As it turns out, he was also too threatening to self-professed progressive Democrats like then-councilman (and current California state assemblymember) Todd Gloria and then-San Diego/Imperial Counties Labor Council secretary-treasurer (and current California state assemblymember) Lorena Gonzalez and her clandestine mayoral ambitions for then-close companion (and current husband) Nathan Fletcher.  In an unprecedented palace coup, the city's first bona fide strong mayor was unceremoniously drummed out of office.

Our third "strong mayor" is Kevin Faulconer.  He's a chip off the old Sanders block.  We are back to waiting for the basic benefits promised to us when we gave up the old city manager government and brought in the strong mayor system – things like transparency, accountability, government efficiency, and dynamic governance. 


We were promised we'd know where the buck stops… we'd know who is in charge.  Do you know who's responsible for what goes on in our city?  Do you know who's in charge?  Do you ever think to pick up your phone to call your mayor?


PART III

We'll wrap up with the trick question: Is Kevin Faulconer the mirror image of Donald Trump?  Of course not! you'd probably still say. There's a world of difference between a public relations puppet and a dangerous, unstable, bullying megalomaniac. 
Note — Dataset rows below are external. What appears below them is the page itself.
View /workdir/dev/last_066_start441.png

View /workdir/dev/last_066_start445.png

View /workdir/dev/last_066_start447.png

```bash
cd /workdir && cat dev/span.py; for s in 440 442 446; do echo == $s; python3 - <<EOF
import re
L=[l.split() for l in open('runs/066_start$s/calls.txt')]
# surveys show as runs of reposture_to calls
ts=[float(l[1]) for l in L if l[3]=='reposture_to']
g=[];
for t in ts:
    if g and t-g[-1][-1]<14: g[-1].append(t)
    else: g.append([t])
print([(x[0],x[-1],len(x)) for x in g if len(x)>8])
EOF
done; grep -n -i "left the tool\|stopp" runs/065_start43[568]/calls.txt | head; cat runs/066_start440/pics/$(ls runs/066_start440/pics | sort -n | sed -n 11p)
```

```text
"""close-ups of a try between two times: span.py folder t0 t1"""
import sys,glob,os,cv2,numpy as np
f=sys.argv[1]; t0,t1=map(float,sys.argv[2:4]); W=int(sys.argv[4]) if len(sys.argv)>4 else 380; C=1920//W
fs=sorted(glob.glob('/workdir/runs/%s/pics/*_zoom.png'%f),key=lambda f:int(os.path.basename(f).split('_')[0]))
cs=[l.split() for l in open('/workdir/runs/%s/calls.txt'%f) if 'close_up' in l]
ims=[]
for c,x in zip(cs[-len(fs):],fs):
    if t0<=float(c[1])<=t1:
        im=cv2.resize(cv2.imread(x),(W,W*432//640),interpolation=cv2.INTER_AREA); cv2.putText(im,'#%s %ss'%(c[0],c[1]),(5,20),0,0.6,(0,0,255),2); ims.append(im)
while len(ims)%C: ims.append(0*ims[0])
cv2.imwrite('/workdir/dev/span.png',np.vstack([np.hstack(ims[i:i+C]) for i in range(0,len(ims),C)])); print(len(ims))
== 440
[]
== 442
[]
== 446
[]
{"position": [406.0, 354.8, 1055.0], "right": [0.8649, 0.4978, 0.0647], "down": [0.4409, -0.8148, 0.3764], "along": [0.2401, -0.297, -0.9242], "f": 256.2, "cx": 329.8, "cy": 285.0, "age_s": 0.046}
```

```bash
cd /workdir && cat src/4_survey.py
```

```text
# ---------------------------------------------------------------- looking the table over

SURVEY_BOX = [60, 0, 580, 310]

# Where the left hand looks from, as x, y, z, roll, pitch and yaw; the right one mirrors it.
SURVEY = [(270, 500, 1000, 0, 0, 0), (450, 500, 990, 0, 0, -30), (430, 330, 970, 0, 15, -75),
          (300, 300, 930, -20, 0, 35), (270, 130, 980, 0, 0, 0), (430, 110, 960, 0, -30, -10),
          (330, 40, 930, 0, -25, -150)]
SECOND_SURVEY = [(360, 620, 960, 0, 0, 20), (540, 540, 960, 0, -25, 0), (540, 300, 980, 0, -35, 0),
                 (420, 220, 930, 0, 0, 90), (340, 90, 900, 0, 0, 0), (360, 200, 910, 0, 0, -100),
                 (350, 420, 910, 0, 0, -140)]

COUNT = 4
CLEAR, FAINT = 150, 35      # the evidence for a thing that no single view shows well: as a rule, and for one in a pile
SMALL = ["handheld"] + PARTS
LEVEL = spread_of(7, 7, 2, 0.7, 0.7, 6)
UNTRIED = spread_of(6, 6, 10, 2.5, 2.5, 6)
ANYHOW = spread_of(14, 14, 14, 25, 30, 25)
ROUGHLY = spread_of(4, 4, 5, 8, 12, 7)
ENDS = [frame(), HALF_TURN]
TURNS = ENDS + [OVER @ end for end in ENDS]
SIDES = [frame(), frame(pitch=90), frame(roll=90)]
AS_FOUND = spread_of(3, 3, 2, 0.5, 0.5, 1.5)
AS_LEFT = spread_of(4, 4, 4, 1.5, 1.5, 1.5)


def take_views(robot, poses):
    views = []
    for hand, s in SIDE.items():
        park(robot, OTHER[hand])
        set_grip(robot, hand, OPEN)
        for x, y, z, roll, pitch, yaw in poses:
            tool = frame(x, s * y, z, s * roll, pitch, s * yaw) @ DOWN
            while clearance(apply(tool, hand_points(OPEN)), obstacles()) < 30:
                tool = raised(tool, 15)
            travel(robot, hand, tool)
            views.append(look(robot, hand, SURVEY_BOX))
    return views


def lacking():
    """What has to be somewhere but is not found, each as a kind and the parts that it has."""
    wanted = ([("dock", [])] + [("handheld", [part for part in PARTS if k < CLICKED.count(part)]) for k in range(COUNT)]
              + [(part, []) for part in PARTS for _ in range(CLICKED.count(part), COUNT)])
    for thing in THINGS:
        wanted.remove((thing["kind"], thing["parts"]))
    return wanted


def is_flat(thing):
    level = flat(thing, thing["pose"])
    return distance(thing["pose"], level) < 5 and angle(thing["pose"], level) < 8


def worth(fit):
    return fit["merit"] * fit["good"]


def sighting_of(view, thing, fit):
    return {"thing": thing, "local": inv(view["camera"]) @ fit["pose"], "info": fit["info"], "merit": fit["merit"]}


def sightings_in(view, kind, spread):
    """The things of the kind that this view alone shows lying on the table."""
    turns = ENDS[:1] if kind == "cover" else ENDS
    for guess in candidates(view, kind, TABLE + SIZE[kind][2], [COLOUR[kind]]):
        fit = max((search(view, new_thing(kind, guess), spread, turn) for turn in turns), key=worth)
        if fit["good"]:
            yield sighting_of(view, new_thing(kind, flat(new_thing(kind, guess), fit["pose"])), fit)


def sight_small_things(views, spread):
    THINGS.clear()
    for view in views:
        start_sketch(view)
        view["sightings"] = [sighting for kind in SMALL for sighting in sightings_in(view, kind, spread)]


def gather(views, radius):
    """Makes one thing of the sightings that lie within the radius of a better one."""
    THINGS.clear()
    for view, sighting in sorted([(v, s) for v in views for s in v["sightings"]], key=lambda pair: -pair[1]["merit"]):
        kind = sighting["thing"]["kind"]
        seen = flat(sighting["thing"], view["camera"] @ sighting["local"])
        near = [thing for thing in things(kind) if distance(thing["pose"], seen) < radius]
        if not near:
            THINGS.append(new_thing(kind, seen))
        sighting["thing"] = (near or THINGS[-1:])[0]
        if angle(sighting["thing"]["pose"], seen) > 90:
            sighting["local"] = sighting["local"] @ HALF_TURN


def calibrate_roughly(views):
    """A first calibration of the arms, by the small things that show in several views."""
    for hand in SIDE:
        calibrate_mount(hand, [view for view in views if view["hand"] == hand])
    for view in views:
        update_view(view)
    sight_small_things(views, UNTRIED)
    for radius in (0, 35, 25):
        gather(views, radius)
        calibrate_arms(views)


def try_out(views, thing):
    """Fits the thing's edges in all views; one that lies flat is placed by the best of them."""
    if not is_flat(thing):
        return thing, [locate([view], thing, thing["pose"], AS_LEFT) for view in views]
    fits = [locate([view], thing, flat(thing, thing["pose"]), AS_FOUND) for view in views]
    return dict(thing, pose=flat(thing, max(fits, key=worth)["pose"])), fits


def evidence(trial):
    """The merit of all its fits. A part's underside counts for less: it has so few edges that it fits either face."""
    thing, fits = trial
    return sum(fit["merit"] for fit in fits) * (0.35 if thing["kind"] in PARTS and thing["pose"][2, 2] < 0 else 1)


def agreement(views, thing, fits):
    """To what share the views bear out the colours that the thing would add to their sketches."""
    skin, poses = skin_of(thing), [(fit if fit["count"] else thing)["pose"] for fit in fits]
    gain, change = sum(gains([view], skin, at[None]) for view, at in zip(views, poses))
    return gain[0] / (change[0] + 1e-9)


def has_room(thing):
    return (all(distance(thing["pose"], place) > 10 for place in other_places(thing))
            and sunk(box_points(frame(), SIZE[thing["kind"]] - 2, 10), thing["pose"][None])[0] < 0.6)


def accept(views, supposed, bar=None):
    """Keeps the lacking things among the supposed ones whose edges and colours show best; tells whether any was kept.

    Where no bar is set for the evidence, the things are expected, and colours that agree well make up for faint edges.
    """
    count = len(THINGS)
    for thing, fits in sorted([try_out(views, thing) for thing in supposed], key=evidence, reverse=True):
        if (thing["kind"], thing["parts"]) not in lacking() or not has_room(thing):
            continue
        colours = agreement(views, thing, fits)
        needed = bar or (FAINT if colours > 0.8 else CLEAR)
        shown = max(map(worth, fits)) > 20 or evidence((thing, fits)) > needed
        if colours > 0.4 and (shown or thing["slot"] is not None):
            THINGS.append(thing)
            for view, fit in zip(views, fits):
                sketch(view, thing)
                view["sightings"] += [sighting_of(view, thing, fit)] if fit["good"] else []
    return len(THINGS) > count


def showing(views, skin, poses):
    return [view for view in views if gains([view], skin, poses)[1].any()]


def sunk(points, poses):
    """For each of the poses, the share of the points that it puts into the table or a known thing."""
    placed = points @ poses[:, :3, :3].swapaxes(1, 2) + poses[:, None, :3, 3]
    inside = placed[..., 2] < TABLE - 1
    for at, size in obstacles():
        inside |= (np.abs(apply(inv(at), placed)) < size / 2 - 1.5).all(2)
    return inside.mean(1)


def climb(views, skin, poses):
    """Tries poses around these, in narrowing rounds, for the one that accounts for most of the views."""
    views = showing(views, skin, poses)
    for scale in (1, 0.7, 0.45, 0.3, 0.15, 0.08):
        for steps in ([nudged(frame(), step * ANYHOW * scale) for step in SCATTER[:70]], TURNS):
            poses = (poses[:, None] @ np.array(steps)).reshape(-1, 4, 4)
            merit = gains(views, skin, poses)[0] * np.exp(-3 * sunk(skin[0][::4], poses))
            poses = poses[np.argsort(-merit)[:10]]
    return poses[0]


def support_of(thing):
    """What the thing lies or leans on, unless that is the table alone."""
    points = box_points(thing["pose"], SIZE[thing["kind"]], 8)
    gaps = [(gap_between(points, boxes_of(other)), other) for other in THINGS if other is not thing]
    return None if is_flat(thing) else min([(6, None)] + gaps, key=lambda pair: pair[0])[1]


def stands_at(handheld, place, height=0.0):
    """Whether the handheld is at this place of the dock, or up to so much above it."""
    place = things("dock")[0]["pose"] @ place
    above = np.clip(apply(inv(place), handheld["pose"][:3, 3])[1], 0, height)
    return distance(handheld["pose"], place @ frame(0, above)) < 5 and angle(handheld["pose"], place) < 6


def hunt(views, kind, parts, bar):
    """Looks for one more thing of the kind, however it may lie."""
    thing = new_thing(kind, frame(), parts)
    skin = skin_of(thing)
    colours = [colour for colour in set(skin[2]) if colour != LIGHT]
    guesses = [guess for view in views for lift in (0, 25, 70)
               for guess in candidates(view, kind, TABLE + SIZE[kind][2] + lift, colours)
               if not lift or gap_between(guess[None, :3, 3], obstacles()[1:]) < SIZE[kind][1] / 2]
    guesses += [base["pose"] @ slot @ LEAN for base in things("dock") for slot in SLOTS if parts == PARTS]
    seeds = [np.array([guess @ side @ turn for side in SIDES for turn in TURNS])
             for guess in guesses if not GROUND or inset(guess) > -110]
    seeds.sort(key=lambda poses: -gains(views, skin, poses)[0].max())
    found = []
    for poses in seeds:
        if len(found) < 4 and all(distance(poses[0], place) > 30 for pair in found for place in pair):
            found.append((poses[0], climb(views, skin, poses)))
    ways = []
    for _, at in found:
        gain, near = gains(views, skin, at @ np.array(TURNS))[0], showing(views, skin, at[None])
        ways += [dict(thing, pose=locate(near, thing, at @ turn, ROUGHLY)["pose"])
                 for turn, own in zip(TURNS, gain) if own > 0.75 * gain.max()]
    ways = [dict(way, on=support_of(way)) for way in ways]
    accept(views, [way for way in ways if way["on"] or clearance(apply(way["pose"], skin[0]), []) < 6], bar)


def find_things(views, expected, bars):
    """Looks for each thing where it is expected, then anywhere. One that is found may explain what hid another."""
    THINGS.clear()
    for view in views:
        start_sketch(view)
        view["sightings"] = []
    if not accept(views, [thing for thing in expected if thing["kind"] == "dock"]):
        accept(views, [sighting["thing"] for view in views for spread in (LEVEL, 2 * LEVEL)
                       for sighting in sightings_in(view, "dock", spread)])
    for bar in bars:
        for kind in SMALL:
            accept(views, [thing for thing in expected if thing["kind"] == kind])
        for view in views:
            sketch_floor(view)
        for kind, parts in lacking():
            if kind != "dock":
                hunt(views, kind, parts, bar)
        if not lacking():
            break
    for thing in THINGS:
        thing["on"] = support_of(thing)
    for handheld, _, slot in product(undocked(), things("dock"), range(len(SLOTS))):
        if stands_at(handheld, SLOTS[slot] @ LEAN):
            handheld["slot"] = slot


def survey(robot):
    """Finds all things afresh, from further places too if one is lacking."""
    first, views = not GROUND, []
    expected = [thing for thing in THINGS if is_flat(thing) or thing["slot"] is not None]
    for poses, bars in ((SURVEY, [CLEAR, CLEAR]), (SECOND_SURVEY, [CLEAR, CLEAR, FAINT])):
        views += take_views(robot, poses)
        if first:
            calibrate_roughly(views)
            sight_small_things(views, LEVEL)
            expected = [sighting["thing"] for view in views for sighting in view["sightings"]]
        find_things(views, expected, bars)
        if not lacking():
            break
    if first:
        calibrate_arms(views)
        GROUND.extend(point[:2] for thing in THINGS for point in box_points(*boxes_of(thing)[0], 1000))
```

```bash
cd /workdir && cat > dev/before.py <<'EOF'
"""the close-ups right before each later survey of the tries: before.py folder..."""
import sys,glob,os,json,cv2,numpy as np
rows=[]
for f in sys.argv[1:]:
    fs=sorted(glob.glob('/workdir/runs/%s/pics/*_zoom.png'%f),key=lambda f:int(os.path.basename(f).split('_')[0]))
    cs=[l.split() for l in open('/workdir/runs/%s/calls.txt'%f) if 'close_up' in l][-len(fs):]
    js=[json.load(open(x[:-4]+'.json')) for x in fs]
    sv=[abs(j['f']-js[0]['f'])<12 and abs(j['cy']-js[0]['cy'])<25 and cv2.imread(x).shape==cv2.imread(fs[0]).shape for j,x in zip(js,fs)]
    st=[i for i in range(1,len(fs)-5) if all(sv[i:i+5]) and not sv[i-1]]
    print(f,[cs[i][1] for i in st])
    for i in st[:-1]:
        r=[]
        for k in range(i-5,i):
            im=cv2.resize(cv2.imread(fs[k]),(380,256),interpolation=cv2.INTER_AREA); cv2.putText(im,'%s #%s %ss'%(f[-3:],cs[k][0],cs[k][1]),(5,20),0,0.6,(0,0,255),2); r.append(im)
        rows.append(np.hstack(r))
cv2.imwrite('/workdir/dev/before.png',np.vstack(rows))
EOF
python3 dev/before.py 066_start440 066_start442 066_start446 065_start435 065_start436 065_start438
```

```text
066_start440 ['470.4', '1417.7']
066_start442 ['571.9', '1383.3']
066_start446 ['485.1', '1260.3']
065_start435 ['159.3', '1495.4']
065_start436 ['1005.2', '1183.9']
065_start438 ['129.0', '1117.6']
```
But look again at the uncanny similarities.  You'll see that neither is doing right by our citizens.  You'll see that, so far, neither deserves the public trust.

Here's the big difference: our mayor is within reach, right at our fingertips.  We elected a "strong mayor" to be in charge, to be accountable, and to be responsible for what goes on in our city.   

We voters need to check our own mirrors, if only to remind ourselves that we elected our mayor to do right by our city.  And it's our job to hold his feet to the fire and not let him forget that HE is where the buck stops.